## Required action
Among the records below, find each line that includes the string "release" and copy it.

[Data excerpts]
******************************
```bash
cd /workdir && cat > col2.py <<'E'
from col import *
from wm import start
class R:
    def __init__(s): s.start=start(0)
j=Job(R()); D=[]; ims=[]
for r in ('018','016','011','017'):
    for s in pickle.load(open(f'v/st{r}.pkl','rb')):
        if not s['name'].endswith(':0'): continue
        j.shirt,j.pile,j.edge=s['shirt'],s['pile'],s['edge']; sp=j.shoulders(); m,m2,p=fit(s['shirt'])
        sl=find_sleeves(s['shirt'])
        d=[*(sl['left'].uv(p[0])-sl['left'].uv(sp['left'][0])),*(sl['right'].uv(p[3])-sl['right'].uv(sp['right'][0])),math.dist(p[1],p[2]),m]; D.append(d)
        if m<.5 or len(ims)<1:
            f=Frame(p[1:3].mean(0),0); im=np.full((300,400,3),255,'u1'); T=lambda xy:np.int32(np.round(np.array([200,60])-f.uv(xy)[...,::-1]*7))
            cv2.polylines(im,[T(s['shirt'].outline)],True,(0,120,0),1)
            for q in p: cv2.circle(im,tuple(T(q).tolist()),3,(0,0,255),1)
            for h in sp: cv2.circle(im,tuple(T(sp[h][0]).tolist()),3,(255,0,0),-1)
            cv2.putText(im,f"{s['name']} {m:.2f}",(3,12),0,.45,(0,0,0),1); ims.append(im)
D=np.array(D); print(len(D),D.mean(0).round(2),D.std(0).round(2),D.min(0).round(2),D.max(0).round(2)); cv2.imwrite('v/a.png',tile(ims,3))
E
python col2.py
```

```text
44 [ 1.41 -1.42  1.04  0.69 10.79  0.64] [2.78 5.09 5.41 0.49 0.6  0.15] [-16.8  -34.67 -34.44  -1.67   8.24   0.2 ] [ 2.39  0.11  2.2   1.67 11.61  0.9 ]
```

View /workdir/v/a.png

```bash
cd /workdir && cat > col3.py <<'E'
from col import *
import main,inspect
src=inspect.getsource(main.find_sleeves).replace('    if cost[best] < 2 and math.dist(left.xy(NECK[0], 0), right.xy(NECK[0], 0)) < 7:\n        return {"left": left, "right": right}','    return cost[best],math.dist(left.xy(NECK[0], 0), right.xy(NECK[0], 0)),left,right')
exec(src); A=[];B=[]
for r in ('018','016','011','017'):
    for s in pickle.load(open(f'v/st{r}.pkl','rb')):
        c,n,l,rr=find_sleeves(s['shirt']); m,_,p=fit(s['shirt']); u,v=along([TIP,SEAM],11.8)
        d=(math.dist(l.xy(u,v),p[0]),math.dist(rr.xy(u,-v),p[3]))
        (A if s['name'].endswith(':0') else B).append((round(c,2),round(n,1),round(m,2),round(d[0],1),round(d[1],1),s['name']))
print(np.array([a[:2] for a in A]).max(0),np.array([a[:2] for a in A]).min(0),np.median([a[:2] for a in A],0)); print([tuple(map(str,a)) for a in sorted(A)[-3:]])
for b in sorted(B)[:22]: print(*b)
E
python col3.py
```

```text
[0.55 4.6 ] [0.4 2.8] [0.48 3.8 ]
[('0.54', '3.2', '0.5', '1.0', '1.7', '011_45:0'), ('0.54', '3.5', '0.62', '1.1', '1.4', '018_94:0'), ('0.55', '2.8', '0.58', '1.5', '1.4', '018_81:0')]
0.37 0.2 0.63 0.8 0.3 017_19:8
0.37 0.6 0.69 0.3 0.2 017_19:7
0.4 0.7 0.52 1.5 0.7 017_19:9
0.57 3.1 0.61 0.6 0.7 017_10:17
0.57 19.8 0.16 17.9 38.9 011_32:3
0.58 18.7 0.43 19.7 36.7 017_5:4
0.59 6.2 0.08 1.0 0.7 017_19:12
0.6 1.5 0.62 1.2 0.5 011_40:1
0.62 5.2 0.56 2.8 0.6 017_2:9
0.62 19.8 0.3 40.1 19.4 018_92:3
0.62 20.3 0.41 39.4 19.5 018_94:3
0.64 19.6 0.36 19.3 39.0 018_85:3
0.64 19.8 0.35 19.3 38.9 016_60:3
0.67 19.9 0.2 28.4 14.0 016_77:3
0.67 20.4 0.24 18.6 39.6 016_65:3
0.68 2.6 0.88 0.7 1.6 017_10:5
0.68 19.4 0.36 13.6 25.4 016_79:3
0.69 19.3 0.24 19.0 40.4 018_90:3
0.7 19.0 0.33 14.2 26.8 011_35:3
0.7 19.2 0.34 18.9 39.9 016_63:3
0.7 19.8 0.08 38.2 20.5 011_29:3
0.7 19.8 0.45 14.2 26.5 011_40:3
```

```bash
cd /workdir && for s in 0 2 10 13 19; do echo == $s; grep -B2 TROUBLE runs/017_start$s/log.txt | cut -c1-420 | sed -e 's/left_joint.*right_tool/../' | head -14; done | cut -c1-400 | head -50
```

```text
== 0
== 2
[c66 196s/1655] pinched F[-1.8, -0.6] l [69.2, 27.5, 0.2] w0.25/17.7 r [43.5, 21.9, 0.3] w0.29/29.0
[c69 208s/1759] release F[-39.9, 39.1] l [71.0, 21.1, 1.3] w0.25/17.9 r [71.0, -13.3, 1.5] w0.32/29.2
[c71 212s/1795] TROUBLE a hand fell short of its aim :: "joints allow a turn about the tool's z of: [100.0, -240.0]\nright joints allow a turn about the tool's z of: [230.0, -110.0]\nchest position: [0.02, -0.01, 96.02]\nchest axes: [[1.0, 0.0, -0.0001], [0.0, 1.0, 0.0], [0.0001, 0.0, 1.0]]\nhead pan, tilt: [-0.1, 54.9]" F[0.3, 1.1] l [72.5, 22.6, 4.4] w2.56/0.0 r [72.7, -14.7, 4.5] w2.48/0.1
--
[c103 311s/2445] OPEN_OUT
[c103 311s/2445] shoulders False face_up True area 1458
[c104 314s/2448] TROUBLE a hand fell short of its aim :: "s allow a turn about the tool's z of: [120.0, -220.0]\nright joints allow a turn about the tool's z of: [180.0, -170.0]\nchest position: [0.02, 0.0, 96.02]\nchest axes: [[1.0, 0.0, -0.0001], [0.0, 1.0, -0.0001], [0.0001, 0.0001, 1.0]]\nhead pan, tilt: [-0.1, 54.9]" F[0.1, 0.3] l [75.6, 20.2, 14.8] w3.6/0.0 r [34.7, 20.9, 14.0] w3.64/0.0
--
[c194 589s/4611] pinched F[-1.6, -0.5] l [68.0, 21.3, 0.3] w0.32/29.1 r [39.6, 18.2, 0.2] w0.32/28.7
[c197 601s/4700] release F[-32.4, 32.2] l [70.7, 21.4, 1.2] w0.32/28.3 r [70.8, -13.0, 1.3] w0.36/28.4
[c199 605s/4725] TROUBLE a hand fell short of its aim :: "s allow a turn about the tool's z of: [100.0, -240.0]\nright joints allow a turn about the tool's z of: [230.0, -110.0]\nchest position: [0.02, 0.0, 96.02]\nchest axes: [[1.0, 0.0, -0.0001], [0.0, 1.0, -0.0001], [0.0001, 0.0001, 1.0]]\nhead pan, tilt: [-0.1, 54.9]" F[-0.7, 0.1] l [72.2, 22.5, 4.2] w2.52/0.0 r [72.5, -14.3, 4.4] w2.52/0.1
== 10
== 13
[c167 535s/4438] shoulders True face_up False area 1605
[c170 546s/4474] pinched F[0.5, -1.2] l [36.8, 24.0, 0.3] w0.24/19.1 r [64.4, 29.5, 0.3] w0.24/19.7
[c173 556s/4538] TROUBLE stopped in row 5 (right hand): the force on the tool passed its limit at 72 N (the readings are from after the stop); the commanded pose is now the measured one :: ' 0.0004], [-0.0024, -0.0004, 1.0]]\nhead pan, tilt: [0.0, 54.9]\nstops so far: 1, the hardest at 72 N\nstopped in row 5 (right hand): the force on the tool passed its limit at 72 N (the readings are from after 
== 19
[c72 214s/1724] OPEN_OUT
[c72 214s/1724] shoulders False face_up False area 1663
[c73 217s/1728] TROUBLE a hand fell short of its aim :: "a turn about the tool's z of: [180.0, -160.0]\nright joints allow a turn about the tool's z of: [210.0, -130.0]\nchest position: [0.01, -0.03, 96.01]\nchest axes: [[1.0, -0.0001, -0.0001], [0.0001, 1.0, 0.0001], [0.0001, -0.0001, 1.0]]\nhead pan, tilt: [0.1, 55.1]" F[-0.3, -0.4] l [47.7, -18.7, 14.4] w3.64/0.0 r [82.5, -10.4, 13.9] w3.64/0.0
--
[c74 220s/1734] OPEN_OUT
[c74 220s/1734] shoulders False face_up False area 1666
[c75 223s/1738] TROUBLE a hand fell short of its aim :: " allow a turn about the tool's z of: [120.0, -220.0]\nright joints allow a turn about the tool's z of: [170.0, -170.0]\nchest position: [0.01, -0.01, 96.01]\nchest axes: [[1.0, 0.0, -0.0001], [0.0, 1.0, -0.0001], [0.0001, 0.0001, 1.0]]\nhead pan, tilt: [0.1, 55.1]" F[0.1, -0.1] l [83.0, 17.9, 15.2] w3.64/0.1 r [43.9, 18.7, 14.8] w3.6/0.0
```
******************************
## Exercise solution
[c69 208s/1759] release F[-39.9, 39.1] l [71.0, 21.1, 1.3] w0.25/17.9 r [71.0, -13.3, 1.5] w0.32/29.2
[c197 601s/4700] release F[-32.4, 32.2] l [70.7, 21.4, 1.2] w0.32/28.3 r [70.8, -13.0, 1.3] w0.36/28.4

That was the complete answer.